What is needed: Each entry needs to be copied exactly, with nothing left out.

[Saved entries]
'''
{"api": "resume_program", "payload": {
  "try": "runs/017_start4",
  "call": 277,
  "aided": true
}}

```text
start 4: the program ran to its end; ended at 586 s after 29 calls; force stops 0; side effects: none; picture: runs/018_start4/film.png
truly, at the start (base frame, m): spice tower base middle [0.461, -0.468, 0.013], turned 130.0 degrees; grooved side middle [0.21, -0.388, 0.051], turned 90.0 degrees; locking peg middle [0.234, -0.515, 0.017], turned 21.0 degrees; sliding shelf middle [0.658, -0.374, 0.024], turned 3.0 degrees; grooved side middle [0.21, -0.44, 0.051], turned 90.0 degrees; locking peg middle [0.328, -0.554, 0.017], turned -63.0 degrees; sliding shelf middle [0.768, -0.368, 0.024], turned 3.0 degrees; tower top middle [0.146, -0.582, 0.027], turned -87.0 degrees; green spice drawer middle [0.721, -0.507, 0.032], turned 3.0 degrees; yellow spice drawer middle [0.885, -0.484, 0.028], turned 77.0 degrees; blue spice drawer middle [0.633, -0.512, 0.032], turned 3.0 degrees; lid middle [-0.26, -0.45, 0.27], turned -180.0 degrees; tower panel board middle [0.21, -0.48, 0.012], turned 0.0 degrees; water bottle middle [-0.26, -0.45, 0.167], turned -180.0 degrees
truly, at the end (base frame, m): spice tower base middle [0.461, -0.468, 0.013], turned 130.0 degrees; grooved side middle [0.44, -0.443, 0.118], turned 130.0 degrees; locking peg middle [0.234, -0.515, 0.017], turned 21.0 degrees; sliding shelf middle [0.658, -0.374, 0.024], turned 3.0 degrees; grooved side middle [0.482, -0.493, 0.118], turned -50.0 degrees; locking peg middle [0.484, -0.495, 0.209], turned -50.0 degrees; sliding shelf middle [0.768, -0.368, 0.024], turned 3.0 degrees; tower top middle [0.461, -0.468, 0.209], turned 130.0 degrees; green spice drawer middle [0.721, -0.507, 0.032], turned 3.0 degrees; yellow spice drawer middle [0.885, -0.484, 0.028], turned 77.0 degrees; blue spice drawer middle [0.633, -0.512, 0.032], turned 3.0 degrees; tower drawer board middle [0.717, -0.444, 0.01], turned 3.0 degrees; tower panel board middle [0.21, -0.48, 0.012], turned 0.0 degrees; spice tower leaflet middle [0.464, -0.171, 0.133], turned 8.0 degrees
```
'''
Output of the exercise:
{"api": "resume_program", "payload": {
  "try": "runs/017_start4",
  "call": 277,
  "aided": true
}}

```text
start 4: the program ran to its end; ended at 586 s after 29 calls; force stops 0; side effects: none; picture: runs/018_start4/film.png
truly, at the start (base frame, m): spice tower base middle [0.461, -0.468, 0.013], turned 130.0 degrees; grooved side middle [0.21, -0.388, 0.051], turned 90.0 degrees; locking peg middle [0.234, -0.515, 0.017], turned 21.0 degrees; sliding shelf middle [0.658, -0.374, 0.024], turned 3.0 degrees; grooved side middle [0.21, -0.44, 0.051], turned 90.0 degrees; locking peg middle [0.328, -0.554, 0.017], turned -63.0 degrees; sliding shelf middle [0.768, -0.368, 0.024], turned 3.0 degrees; tower top middle [0.146, -0.582, 0.027], turned -87.0 degrees; green spice drawer middle [0.721, -0.507, 0.032], turned 3.0 degrees; yellow spice drawer middle [0.885, -0.484, 0.028], turned 77.0 degrees; blue spice drawer middle [0.633, -0.512, 0.032], turned 3.0 degrees; lid middle [-0.26, -0.45, 0.27], turned -180.0 degrees; tower panel board middle [0.21, -0.48, 0.012], turned 0.0 degrees; water bottle middle [-0.26, -0.45, 0.167], turned -180.0 degrees
truly, at the end (base frame, m): spice tower base middle [0.461, -0.468, 0.013], turned 130.0 degrees; grooved side middle [0.44, -0.443, 0.118], turned 130.0 degrees; locking peg middle [0.234, -0.515, 0.017], turned 21.0 degrees; sliding shelf middle [0.658, -0.374, 0.024], turned 3.0 degrees; grooved side middle [0.482, -0.493, 0.118], turned -50.0 degrees; locking peg middle [0.484, -0.495, 0.209], turned -50.0 degrees; sliding shelf middle [0.768, -0.368, 0.024], turned 3.0 degrees; tower top middle [0.461, -0.468, 0.209], turned 130.0 degrees; green spice drawer middle [0.721, -0.507, 0.032], turned 3.0 degrees; yellow spice drawer middle [0.885, -0.484, 0.028], turned 77.0 degrees; blue spice drawer middle [0.633, -0.512, 0.032], turned 3.0 degrees; tower drawer board middle [0.717, -0.444, 0.01], turned 3.0 degrees; tower panel board middle [0.21, -0.48, 0.012], turned 0.0 degrees; spice tower leaflet middle [0.464, -0.171, 0.133], turned 8.0 degrees
```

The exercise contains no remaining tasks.